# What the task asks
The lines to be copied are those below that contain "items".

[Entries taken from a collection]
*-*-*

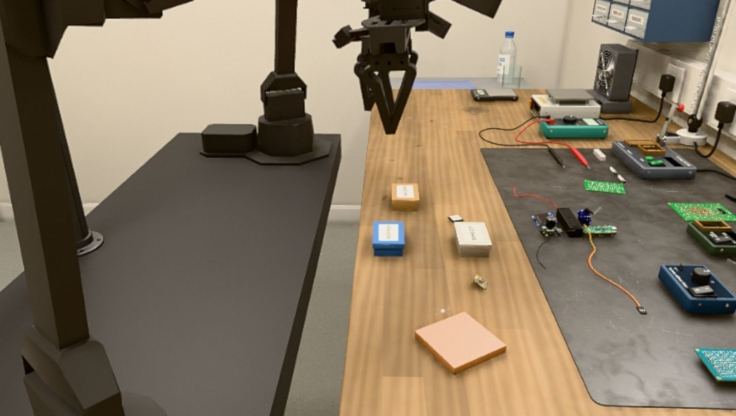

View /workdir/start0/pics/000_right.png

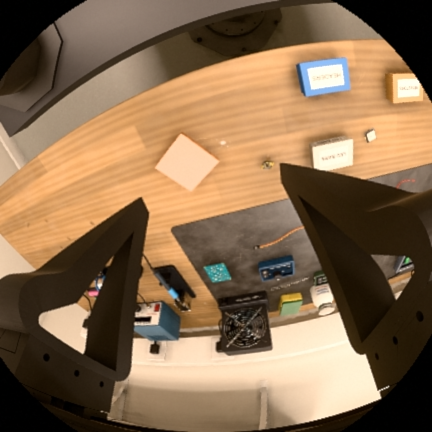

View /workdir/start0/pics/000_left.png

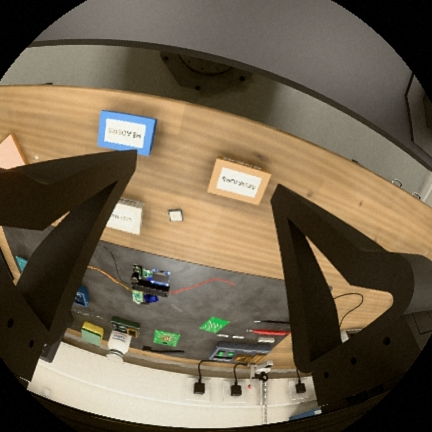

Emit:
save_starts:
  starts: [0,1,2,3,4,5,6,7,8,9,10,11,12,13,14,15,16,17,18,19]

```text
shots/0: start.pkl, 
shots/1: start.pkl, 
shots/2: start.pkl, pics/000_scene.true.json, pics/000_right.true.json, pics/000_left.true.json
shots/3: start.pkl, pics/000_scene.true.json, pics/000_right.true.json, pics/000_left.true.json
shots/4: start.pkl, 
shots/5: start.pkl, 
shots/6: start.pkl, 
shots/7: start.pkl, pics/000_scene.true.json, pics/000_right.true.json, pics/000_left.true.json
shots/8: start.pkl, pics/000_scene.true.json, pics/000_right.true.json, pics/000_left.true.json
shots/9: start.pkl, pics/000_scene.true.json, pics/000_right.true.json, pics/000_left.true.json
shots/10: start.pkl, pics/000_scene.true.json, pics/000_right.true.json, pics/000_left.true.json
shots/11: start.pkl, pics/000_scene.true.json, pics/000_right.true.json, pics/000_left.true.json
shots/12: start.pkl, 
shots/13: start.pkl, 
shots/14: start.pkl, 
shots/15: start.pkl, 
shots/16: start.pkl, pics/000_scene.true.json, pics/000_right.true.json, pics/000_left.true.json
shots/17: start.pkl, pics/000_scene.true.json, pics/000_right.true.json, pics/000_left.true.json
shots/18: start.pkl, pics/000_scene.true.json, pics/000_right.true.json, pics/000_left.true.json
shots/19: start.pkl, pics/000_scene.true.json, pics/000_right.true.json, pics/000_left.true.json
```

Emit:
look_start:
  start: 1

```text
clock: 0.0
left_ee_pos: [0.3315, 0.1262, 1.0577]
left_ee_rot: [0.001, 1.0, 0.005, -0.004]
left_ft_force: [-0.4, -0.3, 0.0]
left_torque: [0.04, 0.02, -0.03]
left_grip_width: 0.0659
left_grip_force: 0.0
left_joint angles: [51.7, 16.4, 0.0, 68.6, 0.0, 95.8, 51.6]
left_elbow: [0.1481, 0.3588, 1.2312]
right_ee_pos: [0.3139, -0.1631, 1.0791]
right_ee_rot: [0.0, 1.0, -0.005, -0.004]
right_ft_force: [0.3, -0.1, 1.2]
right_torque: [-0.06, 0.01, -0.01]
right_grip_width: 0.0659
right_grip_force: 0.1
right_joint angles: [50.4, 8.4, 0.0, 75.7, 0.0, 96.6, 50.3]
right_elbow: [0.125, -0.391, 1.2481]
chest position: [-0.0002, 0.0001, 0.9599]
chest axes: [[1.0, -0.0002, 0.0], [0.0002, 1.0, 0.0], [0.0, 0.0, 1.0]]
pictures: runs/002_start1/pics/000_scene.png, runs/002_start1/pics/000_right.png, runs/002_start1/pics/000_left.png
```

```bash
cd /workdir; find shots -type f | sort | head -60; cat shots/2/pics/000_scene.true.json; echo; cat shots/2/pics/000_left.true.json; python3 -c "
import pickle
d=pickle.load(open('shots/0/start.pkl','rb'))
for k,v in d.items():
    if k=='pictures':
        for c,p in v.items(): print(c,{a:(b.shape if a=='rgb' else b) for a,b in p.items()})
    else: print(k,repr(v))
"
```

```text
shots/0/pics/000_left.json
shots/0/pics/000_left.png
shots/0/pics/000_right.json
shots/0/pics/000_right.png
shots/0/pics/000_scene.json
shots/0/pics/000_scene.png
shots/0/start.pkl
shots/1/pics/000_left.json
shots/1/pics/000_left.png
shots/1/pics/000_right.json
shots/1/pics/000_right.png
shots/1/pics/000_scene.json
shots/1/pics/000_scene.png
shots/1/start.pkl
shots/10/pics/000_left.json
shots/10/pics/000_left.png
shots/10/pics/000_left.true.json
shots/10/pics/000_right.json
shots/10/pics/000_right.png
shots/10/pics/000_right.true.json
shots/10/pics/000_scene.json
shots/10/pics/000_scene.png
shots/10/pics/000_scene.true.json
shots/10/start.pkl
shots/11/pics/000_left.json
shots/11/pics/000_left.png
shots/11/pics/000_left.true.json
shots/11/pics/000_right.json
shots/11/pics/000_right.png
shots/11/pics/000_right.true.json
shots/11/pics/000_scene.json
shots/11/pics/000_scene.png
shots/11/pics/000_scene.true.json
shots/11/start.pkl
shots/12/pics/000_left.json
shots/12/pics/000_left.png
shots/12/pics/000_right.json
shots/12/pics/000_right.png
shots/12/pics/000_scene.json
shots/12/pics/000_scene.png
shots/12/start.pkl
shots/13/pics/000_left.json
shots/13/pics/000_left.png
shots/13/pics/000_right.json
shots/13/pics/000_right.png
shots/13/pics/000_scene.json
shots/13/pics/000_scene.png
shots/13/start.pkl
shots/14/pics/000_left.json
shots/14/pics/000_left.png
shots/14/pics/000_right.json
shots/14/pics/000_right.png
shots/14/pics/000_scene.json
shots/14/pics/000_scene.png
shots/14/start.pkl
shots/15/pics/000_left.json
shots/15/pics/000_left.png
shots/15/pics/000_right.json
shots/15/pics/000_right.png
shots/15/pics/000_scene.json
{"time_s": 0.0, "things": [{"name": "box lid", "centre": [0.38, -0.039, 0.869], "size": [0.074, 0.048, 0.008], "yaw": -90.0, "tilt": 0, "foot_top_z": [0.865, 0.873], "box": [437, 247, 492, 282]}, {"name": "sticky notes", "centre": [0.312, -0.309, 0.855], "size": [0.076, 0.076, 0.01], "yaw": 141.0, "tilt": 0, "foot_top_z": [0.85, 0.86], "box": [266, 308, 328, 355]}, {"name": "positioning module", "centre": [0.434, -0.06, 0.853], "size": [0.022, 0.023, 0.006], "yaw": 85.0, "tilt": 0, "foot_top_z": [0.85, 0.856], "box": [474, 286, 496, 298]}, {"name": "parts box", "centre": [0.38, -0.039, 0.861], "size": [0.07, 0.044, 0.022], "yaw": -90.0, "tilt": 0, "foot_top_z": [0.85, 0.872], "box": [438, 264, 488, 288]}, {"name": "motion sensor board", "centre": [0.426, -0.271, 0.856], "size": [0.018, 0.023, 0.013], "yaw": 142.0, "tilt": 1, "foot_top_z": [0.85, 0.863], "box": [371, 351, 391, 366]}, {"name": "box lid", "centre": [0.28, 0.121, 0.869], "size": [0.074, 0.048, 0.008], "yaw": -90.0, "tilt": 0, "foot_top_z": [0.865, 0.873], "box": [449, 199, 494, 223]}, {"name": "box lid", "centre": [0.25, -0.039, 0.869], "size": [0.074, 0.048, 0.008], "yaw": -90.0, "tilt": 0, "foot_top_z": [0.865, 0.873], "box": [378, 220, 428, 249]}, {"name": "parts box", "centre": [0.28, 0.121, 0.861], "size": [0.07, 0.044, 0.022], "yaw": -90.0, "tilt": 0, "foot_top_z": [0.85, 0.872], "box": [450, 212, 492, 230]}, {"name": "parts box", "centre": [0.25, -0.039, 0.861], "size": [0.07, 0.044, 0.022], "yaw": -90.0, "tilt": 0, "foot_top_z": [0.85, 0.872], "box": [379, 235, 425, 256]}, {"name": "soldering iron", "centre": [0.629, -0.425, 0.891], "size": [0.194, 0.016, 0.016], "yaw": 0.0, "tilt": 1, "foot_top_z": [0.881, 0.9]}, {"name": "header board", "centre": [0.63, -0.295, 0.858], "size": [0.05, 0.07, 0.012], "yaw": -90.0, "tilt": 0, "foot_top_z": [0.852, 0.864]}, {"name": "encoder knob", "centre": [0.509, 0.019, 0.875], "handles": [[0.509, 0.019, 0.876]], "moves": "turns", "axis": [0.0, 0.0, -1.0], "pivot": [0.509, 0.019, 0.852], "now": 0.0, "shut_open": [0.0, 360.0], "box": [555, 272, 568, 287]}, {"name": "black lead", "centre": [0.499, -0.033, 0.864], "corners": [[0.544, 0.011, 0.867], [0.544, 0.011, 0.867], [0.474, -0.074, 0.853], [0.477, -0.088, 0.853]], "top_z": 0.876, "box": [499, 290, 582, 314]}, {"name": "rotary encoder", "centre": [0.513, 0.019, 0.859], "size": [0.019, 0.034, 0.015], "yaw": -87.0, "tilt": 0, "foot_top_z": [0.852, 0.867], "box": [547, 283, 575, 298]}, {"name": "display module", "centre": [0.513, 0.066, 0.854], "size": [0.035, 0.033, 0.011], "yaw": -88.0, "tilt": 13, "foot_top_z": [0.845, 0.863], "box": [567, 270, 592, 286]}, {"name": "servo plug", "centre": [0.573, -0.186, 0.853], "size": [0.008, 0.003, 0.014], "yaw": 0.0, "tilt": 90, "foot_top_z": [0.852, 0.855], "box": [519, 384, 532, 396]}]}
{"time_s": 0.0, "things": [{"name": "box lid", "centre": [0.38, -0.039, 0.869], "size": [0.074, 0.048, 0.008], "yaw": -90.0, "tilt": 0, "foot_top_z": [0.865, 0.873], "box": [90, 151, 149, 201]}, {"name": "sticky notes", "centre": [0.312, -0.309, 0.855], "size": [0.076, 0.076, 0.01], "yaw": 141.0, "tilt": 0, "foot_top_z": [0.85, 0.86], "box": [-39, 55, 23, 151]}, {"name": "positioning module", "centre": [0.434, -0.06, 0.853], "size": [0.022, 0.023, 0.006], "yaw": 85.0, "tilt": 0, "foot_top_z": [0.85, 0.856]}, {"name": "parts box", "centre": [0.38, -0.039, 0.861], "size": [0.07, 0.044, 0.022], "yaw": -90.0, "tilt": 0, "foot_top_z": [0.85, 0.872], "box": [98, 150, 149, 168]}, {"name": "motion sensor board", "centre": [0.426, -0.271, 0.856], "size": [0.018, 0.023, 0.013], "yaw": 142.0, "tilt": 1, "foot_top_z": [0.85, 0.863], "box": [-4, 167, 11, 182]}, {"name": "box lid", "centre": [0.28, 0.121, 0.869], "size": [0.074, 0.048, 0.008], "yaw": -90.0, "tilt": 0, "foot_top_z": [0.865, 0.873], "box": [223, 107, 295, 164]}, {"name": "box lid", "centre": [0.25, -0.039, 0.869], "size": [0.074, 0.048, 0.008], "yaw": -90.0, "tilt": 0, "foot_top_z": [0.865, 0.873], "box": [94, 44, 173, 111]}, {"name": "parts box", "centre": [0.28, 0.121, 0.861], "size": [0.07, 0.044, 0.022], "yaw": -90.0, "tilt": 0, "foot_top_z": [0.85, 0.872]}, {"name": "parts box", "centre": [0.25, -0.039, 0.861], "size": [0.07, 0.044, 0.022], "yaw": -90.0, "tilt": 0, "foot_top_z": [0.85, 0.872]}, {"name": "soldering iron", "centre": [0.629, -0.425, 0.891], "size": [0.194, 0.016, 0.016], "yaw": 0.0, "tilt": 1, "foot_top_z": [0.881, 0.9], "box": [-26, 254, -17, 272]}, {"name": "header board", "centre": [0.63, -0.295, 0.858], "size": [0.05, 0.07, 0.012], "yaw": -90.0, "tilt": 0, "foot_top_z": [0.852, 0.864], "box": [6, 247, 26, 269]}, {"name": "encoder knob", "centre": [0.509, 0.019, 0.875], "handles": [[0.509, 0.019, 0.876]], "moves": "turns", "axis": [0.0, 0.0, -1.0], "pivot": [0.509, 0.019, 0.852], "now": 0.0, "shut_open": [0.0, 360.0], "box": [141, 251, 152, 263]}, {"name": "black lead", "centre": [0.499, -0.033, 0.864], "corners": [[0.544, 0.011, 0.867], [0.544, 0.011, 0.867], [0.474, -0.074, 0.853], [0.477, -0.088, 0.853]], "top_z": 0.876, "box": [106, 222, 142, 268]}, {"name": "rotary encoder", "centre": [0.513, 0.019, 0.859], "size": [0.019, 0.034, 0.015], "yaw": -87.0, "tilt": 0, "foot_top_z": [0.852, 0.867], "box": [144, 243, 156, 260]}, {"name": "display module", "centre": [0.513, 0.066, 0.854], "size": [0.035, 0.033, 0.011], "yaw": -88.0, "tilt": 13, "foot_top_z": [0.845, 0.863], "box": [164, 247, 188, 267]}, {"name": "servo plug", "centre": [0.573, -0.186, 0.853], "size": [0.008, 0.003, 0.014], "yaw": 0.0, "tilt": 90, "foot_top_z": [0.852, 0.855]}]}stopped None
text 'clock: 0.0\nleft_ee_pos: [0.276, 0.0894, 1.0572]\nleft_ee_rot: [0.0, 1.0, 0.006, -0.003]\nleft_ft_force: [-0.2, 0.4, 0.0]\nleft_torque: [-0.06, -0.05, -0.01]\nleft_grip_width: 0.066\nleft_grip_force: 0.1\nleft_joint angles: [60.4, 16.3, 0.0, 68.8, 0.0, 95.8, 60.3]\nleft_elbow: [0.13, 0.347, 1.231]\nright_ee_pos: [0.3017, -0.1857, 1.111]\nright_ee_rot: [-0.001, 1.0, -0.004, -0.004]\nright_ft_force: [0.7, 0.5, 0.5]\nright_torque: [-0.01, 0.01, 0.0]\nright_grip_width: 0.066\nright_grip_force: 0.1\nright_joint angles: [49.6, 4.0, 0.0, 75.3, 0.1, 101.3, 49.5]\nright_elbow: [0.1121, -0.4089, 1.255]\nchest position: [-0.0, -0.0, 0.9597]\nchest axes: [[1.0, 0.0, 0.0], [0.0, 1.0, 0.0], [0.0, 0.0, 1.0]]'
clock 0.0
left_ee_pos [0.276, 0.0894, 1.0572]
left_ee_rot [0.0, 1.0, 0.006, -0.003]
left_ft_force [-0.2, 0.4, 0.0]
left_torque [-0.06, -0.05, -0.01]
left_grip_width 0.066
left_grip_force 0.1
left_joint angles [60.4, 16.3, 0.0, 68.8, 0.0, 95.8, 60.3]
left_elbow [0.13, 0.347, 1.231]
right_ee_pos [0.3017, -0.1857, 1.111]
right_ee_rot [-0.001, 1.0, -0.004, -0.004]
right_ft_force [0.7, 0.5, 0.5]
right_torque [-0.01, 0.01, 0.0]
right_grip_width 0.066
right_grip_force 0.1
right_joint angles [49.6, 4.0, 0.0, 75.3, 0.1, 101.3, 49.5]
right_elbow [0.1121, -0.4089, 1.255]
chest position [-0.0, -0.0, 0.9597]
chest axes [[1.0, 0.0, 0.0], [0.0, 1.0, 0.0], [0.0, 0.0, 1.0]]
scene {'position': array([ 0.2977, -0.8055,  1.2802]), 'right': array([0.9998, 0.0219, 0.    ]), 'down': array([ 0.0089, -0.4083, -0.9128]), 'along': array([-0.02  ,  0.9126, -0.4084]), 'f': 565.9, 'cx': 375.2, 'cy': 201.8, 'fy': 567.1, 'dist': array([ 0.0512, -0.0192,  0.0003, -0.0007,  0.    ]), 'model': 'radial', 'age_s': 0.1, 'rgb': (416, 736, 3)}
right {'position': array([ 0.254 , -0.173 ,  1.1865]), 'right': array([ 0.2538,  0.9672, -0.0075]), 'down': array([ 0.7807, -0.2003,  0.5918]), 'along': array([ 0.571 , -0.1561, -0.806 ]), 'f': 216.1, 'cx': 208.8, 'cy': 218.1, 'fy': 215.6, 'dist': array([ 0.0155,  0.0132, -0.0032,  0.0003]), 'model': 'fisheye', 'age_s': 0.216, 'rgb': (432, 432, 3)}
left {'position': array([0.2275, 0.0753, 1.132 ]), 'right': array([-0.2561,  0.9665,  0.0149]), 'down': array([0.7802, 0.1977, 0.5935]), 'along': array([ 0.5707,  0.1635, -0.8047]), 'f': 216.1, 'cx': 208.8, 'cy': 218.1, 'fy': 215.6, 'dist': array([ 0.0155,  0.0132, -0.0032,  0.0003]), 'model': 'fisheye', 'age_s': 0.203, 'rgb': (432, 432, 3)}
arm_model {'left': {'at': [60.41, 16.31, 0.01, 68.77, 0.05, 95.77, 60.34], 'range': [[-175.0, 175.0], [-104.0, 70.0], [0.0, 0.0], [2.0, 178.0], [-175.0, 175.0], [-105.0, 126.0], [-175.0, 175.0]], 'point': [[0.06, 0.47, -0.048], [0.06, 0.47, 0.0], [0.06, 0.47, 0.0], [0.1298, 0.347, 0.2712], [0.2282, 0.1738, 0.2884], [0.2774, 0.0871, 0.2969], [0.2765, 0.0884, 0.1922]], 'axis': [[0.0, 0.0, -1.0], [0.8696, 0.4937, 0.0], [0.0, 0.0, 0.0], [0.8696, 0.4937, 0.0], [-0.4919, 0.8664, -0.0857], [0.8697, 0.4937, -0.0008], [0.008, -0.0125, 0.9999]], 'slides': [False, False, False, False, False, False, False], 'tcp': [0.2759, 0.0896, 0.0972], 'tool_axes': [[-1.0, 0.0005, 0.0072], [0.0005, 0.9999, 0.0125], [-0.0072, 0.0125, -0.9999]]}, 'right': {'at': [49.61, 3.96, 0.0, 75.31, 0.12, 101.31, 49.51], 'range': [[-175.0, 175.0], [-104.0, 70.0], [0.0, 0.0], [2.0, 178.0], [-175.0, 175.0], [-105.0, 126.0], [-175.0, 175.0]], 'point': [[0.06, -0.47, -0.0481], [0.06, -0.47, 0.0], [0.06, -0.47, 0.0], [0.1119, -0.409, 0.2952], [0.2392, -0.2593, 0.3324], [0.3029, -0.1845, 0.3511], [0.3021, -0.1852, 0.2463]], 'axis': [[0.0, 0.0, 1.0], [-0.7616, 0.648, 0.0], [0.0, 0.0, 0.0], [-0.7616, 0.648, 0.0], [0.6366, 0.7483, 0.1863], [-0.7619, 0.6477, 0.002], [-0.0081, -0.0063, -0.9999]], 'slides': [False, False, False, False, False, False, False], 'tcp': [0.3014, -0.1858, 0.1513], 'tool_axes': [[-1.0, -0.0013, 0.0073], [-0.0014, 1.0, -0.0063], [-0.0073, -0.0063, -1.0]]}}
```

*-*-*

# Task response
for k,v in d.items():
        for c,p in v.items(): print(c,{a:(b.shape if a=='rgb' else b) for a,b in p.items()})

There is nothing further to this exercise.